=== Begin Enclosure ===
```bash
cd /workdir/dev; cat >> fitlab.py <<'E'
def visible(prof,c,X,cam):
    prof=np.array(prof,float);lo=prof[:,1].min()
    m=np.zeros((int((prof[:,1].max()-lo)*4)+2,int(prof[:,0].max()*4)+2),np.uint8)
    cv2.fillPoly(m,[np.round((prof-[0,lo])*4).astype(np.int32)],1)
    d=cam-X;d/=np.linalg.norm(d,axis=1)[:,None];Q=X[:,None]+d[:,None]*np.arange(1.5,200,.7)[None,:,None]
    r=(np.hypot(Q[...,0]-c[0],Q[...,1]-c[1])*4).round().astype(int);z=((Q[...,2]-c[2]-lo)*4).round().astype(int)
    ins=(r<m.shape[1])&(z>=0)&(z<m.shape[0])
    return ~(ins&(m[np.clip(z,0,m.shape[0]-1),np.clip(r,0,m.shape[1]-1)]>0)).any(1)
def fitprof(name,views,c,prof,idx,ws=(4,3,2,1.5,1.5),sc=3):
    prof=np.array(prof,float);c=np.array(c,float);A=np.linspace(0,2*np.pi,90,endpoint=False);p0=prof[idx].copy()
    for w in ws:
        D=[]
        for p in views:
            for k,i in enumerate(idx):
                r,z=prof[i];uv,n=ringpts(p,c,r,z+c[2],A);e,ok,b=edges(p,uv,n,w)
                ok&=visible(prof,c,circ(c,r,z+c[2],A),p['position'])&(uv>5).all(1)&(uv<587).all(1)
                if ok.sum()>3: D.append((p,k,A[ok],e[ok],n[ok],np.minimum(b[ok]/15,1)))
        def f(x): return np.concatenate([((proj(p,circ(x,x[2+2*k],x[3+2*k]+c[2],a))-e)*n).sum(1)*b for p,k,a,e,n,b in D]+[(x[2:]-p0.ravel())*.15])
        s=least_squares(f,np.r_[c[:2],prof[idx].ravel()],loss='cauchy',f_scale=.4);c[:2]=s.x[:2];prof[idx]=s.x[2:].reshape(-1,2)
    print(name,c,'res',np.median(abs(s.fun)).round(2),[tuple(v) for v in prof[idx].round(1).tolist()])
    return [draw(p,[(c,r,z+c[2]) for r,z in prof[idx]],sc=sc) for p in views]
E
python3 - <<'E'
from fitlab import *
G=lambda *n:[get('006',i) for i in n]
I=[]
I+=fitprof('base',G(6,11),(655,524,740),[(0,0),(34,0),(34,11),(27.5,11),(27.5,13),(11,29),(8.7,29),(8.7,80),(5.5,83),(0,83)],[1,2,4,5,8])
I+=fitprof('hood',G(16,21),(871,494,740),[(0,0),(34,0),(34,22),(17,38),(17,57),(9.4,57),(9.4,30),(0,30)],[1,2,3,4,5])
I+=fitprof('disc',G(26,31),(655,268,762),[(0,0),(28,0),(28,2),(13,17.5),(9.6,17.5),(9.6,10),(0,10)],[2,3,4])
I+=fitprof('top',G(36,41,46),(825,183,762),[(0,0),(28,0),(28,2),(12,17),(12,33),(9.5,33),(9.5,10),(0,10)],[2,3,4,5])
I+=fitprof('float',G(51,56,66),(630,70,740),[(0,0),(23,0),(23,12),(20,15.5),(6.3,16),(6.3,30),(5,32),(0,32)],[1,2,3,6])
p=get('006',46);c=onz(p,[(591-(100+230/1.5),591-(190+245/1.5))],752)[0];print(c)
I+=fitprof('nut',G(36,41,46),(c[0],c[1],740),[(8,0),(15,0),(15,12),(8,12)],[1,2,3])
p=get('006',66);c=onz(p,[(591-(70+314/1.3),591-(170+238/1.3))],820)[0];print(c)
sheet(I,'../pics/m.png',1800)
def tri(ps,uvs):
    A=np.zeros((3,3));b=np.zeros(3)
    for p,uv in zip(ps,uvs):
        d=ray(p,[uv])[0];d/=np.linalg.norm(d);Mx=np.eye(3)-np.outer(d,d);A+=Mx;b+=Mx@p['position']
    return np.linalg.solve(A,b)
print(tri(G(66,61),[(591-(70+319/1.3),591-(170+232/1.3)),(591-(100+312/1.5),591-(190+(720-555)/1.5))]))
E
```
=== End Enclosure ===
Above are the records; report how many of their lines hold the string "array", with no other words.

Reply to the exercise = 2